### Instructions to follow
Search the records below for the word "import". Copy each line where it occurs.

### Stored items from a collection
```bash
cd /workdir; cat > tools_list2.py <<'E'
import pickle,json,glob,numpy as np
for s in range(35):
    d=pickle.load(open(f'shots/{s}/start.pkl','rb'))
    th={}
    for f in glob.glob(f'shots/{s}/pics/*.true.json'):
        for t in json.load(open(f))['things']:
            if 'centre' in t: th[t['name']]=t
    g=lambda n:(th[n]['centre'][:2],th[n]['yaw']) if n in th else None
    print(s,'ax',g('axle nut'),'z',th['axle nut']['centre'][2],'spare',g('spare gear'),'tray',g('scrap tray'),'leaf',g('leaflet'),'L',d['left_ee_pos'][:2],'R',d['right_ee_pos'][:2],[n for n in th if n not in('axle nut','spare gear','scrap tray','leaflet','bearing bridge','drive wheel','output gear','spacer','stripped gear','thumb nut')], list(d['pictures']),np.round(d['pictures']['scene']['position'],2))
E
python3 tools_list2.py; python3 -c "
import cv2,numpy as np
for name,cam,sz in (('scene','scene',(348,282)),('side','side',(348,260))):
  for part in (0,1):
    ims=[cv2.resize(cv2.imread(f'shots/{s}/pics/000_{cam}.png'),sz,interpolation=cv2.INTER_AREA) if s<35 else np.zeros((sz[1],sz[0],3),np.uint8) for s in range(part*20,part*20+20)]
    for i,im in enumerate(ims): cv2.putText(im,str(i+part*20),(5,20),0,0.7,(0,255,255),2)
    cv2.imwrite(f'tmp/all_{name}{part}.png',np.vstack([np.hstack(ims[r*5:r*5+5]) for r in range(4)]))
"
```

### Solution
import pickle,json,glob,numpy as np
import cv2,numpy as np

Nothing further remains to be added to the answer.